The wavelengths of low frequency radio are in the order of metres to kilometres. Signals at wavelengths of this order are subject to a lot less attenuation in the atmosphere since the stuff in air (dust, moisture, air movement due to thermals and wind etc) impact much less on a signal whose wavelength (the distance from peak to peak in the signal) is so large.

They are also subject to the effects of ground wave which means that the signal can follow the Earths' curvature and therefore travel way beyond the normal line of sight, up to a thousand miles or more.

They are also subject to ionospheric refraction or "sky wave".

The effects of the latter two depend a lot on night or day, sunspot activity, weather and so on but safe to say that sufficiently powerful signals ( a couple of kilowatts or so which is relatively small) in these ranges will be receivable over hundreds of miles and sometimes over a thousand miles.

The other frequencies look like 4 VHF and one UHF. I'm sorry. I have no idea what these are. My guess is that they are for tower, area etc in some order dictated by the plate legend.

  • $\begingroup$ At 257 kHz, the wave length is about 1167 meters. 3 MHz gets you 100 meters wavelength, which is the lower bound of the short wave (technically, HF) range. Aviation VHF has wavelengths around 2.5 meters (for example, 122 MHz = 2.46 meters). $\endgroup$
    – user
    Commented Sep 21, 2016 at 19:50
  • $\begingroup$ I would guess the 4 + 1 voice frequencies are the ones monitored by Joliet Radio. $\endgroup$
    – rheitzman
    Commented Sep 21, 2016 at 23:10

This article may answer most of your questions

...That system expanded to 68 stations, spaced approximately 200 miles apart, by mid-1933...
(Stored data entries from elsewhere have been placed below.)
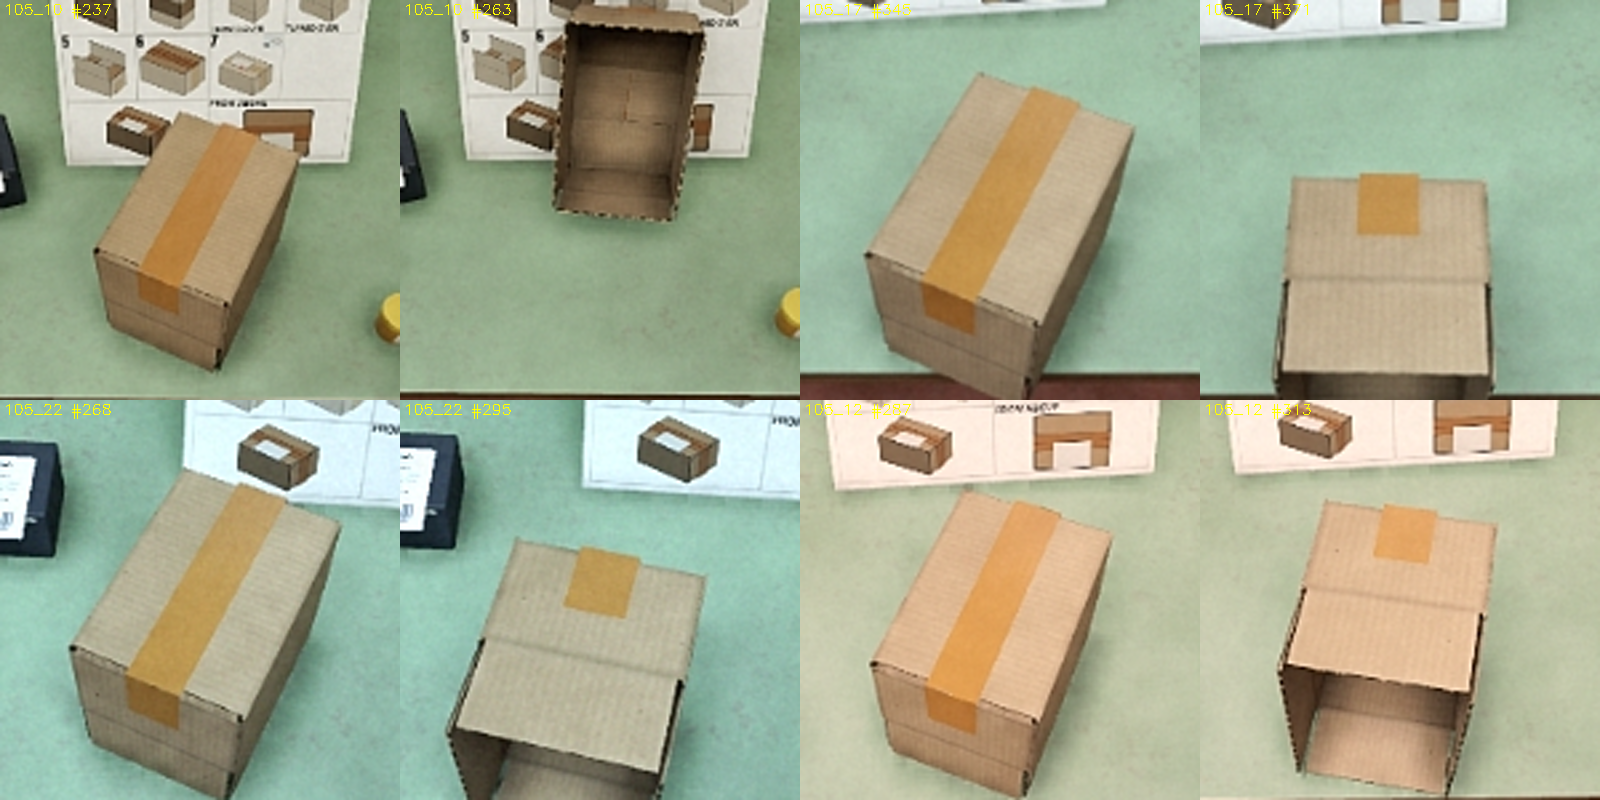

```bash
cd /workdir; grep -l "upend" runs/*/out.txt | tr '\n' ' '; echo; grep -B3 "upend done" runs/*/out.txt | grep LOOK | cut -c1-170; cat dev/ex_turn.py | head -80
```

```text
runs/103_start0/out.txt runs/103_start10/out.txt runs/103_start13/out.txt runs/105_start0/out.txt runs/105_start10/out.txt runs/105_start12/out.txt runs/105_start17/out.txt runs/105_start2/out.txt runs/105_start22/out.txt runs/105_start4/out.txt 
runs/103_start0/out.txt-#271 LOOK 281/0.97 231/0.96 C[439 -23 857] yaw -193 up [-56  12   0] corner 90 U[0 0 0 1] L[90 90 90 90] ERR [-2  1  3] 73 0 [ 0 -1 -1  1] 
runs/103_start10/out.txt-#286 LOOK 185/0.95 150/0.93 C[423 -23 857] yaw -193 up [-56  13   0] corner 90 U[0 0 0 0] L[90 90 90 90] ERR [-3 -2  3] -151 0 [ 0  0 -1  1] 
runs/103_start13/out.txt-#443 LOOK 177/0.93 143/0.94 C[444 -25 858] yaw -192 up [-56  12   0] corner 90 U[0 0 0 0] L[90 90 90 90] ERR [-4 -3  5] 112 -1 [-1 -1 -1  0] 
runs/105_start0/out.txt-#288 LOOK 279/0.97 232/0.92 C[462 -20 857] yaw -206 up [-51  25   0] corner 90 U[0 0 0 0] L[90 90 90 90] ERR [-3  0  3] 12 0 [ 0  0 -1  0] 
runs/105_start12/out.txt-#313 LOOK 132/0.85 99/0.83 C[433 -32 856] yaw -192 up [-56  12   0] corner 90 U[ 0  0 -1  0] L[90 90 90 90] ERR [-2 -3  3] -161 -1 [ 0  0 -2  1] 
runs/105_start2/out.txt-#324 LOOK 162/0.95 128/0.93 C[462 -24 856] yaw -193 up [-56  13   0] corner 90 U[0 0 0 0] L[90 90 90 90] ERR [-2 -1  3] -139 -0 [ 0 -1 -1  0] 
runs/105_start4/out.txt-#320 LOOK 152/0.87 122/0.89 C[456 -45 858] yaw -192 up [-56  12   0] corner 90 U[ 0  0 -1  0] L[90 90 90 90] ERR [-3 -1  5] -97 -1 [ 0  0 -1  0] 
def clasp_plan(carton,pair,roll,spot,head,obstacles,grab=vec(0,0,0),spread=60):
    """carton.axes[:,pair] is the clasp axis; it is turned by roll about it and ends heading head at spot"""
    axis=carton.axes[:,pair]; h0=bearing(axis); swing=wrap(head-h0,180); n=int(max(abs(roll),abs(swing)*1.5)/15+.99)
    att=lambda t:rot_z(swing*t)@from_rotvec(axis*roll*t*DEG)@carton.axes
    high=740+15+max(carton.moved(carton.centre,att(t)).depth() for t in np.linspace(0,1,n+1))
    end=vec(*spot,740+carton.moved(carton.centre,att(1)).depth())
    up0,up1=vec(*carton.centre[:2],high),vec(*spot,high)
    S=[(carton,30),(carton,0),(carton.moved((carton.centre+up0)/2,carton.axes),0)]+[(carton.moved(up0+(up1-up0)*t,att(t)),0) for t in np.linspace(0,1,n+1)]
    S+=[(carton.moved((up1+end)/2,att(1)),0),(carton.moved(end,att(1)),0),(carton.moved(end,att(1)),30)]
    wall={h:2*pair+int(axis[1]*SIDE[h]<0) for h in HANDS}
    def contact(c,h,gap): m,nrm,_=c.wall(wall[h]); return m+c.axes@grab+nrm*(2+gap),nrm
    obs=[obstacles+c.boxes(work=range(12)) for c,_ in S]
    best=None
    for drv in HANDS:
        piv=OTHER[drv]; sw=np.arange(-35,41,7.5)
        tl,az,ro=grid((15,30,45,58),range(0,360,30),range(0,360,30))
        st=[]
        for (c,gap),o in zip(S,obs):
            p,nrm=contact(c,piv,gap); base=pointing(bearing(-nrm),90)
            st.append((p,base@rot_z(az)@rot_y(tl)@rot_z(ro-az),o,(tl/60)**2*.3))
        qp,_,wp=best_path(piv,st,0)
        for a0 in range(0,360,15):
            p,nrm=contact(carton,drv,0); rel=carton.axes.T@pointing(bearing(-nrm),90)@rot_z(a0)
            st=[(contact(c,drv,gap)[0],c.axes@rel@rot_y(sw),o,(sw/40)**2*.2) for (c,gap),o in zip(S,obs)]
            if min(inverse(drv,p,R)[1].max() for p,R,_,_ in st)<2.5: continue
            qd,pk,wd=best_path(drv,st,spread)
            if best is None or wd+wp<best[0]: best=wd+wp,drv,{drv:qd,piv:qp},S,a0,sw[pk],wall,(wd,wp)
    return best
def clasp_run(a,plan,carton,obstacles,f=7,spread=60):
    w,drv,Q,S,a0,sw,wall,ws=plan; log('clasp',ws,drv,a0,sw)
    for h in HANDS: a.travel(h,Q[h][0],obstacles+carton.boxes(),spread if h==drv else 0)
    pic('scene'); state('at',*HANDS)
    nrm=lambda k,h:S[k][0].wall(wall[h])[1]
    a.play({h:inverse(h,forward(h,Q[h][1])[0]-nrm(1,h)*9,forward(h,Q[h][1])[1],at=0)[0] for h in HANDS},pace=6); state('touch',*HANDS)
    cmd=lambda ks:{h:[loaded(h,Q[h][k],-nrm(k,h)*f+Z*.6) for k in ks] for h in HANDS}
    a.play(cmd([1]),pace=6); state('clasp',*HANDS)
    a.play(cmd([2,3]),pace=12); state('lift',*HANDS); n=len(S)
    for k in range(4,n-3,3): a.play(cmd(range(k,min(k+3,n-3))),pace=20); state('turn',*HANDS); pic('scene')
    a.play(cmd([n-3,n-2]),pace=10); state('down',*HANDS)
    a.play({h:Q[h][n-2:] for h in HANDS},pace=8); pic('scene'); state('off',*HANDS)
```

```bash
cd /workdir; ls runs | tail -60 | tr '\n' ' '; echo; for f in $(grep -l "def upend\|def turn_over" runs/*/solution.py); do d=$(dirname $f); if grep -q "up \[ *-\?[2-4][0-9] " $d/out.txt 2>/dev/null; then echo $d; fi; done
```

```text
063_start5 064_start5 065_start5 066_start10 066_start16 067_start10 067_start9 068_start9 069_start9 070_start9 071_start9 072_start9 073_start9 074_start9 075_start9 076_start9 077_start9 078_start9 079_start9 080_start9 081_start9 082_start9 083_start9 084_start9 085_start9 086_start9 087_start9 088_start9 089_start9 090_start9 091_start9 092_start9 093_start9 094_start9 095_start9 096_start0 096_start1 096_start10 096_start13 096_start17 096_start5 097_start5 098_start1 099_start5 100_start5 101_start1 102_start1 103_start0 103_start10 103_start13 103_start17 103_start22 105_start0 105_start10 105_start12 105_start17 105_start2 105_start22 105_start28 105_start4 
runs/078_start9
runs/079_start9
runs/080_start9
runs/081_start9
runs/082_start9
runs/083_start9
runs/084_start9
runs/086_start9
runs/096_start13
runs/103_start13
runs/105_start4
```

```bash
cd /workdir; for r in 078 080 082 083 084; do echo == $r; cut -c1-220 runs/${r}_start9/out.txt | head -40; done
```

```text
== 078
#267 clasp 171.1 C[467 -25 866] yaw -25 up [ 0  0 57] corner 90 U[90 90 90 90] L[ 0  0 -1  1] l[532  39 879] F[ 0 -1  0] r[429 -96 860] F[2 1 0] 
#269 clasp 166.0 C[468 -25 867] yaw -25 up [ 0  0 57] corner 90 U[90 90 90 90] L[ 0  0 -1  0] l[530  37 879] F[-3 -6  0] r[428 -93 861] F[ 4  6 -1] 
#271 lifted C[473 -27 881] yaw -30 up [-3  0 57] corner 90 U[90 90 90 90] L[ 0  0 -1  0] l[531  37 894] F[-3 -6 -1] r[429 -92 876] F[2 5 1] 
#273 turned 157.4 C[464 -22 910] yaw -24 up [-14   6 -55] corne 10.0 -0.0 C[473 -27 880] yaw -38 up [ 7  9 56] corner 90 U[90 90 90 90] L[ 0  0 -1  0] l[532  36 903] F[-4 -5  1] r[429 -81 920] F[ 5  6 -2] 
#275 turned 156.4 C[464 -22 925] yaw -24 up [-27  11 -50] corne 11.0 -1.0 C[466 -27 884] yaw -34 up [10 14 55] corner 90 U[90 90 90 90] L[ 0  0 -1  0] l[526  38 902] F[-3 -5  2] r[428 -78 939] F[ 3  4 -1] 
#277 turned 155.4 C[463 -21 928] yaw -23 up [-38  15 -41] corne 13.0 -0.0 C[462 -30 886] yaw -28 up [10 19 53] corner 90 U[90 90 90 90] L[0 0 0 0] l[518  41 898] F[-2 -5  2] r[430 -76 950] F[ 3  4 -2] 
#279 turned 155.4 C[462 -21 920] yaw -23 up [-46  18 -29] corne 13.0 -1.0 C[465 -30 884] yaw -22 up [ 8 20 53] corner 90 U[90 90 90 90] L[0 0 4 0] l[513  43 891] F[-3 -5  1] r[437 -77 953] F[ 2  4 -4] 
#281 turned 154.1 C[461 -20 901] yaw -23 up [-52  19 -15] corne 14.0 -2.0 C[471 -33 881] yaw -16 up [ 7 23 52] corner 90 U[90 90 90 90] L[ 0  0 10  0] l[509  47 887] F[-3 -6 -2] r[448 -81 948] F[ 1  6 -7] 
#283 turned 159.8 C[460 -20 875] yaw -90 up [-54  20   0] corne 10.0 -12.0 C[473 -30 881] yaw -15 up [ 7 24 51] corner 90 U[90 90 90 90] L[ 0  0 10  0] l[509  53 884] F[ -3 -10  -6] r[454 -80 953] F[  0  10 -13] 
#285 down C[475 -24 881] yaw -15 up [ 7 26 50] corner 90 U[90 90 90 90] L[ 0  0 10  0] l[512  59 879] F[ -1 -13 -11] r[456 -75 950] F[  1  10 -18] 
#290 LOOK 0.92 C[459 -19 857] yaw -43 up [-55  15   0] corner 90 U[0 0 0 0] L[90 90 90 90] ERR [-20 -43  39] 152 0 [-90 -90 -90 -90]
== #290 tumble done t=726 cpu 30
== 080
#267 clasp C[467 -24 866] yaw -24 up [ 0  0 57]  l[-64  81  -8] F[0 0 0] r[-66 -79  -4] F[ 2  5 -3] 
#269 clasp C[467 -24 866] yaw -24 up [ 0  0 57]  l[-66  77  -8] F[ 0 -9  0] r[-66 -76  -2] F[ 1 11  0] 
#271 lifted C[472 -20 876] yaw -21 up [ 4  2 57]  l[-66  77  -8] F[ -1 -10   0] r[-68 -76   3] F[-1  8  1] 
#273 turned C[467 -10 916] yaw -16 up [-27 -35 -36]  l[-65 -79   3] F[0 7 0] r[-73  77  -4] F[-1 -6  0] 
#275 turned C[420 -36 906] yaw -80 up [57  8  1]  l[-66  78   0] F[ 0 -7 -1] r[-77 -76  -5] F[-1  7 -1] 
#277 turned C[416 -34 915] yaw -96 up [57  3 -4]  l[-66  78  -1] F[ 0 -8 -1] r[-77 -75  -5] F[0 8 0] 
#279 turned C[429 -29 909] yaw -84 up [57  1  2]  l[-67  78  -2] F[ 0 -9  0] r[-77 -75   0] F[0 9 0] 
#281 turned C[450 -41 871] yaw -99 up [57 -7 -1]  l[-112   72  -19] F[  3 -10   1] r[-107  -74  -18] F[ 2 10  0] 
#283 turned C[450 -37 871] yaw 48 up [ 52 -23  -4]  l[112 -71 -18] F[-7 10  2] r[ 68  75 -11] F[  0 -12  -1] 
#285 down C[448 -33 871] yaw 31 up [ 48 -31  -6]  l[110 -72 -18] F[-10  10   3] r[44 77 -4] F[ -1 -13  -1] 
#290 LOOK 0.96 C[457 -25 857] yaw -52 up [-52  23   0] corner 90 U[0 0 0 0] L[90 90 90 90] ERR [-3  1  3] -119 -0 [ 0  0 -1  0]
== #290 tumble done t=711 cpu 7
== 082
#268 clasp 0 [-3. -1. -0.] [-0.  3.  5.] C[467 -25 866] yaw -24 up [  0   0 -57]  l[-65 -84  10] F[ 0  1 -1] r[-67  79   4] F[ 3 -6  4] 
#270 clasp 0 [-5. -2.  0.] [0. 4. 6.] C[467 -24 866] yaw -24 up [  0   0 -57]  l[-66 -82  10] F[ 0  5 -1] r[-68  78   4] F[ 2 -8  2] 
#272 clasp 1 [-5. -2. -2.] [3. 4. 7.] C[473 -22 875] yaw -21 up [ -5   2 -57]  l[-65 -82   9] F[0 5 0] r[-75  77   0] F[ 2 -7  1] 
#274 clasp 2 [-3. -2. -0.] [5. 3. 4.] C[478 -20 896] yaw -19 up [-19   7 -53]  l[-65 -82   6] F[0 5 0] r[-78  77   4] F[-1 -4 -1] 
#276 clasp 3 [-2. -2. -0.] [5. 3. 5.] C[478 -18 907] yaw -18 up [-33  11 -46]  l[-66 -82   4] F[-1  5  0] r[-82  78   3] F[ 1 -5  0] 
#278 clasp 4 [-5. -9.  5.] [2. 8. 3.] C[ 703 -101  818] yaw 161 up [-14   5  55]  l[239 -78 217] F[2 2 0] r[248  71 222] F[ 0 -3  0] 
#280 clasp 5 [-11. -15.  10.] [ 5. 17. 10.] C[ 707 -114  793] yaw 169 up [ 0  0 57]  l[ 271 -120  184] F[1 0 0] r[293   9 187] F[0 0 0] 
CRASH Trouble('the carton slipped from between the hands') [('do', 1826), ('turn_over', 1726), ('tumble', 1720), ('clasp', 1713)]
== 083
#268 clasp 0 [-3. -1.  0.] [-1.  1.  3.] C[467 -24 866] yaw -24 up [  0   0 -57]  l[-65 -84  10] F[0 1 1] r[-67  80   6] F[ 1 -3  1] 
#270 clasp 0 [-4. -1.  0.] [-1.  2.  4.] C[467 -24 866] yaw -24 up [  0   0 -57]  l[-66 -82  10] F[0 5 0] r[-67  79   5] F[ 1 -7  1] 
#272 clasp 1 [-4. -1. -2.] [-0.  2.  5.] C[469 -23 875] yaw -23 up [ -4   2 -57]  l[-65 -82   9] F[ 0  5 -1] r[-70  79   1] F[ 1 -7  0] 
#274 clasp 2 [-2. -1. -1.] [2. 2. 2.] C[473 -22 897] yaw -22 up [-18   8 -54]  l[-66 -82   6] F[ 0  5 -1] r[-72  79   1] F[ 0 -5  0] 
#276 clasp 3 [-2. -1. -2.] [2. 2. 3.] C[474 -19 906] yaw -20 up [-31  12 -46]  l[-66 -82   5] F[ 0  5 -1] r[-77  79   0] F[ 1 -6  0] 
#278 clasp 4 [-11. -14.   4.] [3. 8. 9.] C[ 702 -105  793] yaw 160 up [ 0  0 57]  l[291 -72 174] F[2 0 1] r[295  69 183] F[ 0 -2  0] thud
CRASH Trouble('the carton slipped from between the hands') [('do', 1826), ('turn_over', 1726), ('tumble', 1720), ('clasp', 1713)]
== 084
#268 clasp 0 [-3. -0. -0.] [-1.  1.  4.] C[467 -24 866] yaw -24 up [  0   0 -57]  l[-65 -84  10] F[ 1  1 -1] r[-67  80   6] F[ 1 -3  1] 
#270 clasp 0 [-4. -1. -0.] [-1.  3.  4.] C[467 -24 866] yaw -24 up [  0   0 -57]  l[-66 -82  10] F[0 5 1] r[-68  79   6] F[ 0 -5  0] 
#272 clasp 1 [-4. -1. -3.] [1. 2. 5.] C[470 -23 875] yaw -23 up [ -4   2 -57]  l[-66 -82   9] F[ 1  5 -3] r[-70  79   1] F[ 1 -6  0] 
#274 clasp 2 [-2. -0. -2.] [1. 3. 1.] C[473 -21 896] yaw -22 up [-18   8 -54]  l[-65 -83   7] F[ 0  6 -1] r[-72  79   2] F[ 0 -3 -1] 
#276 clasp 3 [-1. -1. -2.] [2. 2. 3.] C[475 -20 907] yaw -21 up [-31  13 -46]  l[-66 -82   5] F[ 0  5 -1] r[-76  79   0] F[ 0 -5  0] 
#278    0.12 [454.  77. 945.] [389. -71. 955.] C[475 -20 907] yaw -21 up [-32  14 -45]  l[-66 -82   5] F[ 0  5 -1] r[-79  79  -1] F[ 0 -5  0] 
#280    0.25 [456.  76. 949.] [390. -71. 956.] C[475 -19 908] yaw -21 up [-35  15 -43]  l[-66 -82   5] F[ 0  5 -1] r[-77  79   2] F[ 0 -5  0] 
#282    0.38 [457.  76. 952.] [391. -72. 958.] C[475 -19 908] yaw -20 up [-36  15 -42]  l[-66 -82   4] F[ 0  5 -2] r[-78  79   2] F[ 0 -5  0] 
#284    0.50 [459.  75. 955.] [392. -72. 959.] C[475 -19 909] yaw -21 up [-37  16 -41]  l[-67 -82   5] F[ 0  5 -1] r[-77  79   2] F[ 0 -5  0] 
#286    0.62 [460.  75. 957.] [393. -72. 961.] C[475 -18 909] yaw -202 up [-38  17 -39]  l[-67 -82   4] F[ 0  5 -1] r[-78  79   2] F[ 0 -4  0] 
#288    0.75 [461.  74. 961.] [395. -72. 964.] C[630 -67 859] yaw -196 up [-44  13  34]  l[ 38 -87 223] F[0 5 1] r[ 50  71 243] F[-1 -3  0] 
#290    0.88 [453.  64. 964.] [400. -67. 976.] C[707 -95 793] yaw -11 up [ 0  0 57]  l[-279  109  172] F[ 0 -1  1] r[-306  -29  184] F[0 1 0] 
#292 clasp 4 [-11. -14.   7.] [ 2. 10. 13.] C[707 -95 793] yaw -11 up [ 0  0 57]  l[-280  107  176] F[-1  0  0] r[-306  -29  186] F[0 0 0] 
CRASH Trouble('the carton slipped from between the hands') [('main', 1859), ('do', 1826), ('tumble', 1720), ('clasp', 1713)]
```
Would imply that at the time they worked out to at least 100 miles (you want the stations ranges to at least touch so you can transition from one to the other). Chances are the true distance was greater than that and there was overlap. Of course altitude would play into the range, and many articles talk about how much of a factor weather was in both signal quality and reliability.

Its also worth noting that radio technology came a long way during the time much of this was being rolled out. Its more than likely the range changed over the life of its implementation as the knowledge around high power amplifiers grew.

This article from APOA pretty much states it,

An advantage of range flying was that it required only an inexpensive, low/medium-frequency receiver with a 200- to 400-kHz band. Although L/MF navigation was not subject to line-of-sight restrictions, reception range was limited by station power.

As for those frequency numbers on the plate they are most likely not the AM frequencies. First off the system sat in the 200-400KkHz band so 257 may be the AM channel for an old NDB and 255.4 may have been another frequency used for something. The LF stations were notated on the charts differently (you can see an example here). Interestingly enough the Joliet Radio VOR now lives on 112.3 and is no longer 114.4.

You should also note that this plate is marked CAA (Civil Aviation Authority) which predates the modern FAA. I cant find any info on how to read their approach plates, but if you can find some old instructional material or a pilot old enough to remember you may find out what those frequencies are.